The corrosion barrier is covered by a ceramic layer that further resists corrosion, water, fire, abrasion, impact, chemicals, and temperatures up to 400 °F. Beyond this, the ceramic serves a unique role that helps to end the costly maintenance cycle of replacing typical barrier type coatings every few years.
“CUI is the silent killer,” explains Merrick Alpert,” President of EonCoat. “The insulation creates a terrarium on the steel in which corrosion is guaranteed to occur if traditional coatings are used. And the insulation then hides the corrosion from being detected until it’s too late.”
Sinopec’s first sample project using the CBPC coating involved addressing CUI on a 500 cubic meter petroleum storage tank in an oil-extraction facility in the Jianghan Oilfield.
While the storage tank’s original coatings were wrapped beneath a mineral wool insulating layer, due to rain, condensation, and moisture invasion through the damaged insulating layer, these coatings had failed, allowing CUI in a number of areas.
After peeling off the insulating layer, the metal surface underneath was prepared by sandblasting, then the CBPC coating was applied. The application has effectively stopped the CUI issue and is expected to extend the storage tank’s functional life for years to come.
After the success of the first project, Sinopec opted to utilize the CBPC coating to address serious corrosion on a container-type water injection pumping station in another Jianghan Oilfield facility. Because of the pumping station’s outdoor location with very high saline alkali content soil, along with a very humid container environment, shutdown for corrosion maintenance was typically required every three years.
A traditional three coat system was routinely used to maintain corrosion protection for the pumping station, so coating application took at least three days to allow drying time for each layer. Including surface preparation, total required maintenance downtime was at least seven days, which hindered production.
One of the greatest benefits of the CBPC coating, however, is the quick return to service that minimizes facility downtime. The time saved on an anti-corrosion coating project with the ceramic coating comes both from simplified surface preparation and expedited curing time.
With a typical corrosion coating, near white metal blast cleaning (NACE 2 / SSPC-SP 10) is required to prepare the surface. But with the ceramic coating, only a NACE 3 / SSPC-SP 6 commercial blast is typically necessary.
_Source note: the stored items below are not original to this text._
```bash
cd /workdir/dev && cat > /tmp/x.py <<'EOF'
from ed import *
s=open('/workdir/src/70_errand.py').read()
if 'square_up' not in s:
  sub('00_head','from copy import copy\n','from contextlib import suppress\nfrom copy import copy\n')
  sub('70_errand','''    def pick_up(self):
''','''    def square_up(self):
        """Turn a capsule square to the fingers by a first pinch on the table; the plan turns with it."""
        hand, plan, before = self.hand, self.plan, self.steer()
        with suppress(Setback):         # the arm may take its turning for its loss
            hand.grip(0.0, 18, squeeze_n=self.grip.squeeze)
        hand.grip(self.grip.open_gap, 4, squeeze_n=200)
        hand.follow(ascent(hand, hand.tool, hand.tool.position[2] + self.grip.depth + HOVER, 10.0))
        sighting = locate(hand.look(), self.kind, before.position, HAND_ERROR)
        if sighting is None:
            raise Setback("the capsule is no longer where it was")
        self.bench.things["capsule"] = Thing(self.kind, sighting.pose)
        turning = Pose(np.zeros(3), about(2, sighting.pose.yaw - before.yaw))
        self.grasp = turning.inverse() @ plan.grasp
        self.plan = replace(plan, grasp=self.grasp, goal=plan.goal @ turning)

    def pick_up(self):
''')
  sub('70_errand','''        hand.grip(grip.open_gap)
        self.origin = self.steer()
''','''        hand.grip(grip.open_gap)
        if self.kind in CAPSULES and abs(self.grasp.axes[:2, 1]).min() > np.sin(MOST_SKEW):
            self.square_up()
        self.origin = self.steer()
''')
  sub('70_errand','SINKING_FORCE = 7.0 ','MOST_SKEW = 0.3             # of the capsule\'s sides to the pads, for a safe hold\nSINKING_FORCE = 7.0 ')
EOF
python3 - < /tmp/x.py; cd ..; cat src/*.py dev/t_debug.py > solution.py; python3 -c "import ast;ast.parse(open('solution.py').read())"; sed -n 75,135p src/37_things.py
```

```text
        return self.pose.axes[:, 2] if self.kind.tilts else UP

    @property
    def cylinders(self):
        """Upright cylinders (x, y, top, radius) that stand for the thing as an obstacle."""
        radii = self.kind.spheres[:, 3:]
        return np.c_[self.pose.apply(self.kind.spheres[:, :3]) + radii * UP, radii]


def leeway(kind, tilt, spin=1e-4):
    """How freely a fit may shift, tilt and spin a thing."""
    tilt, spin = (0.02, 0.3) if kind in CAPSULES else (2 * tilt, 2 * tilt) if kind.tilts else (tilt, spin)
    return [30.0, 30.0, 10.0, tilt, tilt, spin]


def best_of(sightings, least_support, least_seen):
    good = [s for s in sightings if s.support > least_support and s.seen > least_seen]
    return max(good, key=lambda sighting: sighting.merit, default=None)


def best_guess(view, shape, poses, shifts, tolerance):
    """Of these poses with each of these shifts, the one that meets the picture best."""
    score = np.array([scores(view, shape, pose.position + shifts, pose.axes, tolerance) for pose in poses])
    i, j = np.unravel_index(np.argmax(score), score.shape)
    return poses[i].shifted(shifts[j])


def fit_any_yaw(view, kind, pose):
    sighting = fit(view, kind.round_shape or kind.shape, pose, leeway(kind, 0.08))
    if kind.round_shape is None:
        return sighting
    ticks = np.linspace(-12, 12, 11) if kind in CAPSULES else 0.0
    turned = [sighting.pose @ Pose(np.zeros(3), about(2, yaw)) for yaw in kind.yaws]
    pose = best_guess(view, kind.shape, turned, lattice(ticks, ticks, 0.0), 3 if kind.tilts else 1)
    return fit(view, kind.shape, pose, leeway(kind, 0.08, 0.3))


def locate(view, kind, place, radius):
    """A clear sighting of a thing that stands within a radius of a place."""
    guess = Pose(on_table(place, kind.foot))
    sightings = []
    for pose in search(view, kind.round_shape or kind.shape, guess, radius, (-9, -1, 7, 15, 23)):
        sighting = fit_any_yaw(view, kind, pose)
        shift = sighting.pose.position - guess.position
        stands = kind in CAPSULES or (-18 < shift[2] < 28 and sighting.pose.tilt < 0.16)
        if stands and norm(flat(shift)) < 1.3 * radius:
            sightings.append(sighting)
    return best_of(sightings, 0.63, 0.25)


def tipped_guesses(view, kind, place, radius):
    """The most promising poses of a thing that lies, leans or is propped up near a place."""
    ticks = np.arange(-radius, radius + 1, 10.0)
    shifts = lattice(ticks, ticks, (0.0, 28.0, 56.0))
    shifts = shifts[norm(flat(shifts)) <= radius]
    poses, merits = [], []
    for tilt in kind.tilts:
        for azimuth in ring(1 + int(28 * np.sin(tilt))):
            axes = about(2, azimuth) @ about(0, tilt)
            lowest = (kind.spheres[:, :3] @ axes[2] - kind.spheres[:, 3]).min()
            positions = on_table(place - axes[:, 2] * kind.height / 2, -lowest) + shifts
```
With traditional coatings, extensive surface preparation is required and done a little at a time to avoid surface oxidation, commonly known as ‘flash rust’, which then requires re-blasting. But with the CBPC coating, the flash rust is actually desirable. There is no need to ‘hold the blast’. The reason for this unique CBPC characteristic is due to the presence of iron in the rust, which helps to create the magnesium iron phosphate alloy layer. It is this alloy layer that allows CBPCs to so effectively protect carbon steel from corrosion.
In contrast, a corrosion resistant coating for carbon steel utilizing the ceramic coating in a single coat requires almost no curing time. Return to service can be achieved in as little as one hour, which can potentially save hundreds of thousands of dollars per day in reduced oil and gas facility downtime.
Because of these unique properties, total coating application including surface preparation of the Sinopec pumping station will take two days and the asset can be put into service immediately.
With CUI and corrosion a perennial problem for oil and gas facilities with massive carbon steel structures, utilizing CBPC coatings that can control corrosion for decades and reduce downtime will only help the bottom line.